Investing $200 per month based on the assumptions noted above (including the reinvestment of dividends) will lead to the following theoretical returns over time:

At the End of Year... Portfolio Value Annual Dividends
1 $2,499 $75
5 $14,948 $448
10 $37,946 $1,138
15 $73,331 $2,200
20 $127,776 $3,833
25 $211,546 $6,346
30 $340,436 $10,213
35 $538,749 $16,162
40 $843,879 $25,316

Calculations by author.

The above table is merely hypothetical. Anyone with even a little bit of experience with stocks knows they don't go up in a straight line every month. As a result, actual returns will look much different from the above table. That said, the longer your investment horizon is, the more likely real-world results will look similar to theoretical results.

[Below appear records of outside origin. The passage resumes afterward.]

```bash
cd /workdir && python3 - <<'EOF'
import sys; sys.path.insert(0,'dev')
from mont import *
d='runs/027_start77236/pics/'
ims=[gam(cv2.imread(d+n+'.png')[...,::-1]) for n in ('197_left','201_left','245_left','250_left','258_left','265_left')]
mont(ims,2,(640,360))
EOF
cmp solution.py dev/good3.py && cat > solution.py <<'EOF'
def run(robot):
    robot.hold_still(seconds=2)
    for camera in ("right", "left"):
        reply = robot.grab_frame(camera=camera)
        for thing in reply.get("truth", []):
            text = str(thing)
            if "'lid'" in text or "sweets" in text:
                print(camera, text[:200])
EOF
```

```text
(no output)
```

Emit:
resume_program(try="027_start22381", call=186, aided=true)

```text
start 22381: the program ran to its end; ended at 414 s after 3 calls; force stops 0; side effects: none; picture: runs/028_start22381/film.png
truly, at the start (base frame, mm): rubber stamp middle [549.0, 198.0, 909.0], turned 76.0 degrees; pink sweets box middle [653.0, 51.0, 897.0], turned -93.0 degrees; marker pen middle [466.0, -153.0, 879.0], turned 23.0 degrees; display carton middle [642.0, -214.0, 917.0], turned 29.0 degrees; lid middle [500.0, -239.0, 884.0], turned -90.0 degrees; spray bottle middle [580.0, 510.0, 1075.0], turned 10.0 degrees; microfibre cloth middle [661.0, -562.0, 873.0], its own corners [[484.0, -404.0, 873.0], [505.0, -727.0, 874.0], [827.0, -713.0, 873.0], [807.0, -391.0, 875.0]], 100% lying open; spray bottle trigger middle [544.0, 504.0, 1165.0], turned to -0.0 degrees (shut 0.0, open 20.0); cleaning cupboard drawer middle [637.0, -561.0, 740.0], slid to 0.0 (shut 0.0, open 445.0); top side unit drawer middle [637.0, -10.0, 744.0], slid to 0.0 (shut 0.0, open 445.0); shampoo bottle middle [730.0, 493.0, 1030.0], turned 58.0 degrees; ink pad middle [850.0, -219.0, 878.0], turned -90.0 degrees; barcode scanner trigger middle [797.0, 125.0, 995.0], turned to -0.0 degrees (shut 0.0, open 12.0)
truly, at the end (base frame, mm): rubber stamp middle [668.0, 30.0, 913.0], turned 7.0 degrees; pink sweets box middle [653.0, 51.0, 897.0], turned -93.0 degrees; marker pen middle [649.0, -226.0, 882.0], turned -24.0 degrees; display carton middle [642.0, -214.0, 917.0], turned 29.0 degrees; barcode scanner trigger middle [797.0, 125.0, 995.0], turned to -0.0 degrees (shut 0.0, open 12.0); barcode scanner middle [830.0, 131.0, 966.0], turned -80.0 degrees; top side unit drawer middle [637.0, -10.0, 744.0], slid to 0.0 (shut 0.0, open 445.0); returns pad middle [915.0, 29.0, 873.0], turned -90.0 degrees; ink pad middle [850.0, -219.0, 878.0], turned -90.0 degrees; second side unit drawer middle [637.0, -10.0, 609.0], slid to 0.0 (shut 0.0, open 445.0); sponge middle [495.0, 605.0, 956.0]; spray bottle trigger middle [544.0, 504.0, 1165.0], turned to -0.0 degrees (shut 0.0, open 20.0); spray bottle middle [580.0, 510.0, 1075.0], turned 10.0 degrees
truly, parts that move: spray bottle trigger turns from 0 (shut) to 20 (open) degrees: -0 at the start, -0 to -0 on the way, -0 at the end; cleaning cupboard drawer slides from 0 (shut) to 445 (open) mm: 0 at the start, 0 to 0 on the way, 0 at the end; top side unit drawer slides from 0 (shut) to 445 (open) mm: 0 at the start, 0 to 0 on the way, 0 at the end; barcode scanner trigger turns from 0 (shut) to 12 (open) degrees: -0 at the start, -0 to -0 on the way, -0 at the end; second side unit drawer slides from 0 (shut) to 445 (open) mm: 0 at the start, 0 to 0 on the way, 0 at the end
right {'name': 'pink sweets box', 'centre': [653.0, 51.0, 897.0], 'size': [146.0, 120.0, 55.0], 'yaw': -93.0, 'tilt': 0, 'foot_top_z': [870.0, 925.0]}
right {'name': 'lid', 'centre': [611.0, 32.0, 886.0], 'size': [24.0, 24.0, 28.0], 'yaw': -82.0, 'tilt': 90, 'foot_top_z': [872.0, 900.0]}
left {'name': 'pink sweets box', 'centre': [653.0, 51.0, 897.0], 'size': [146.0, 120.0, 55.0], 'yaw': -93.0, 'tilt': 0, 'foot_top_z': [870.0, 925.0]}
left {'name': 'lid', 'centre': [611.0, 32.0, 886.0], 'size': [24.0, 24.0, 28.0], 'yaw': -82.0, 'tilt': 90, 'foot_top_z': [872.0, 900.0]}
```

Another consideration is that $25,000 won't be worth nearly as much in 40 years as it's worth today. Inflation will eat into the value of the dollar over time.

Even with a modest 2% average annual inflation, $25,000 in 40 years won't be worth half as much as it's worth today. If your goal is $25,000 in today's dollars, you'll need to double your investment.

You'll find those challenges in any long-term investment planning exercise. It's important to remain flexible and adjust your strategy over time to ensure you reach your goals.

But by starting today, you can build a strong foundation for massive dividend payments in the future by consistently investing in the Schwab U.S. Dividend Equity ETF each month.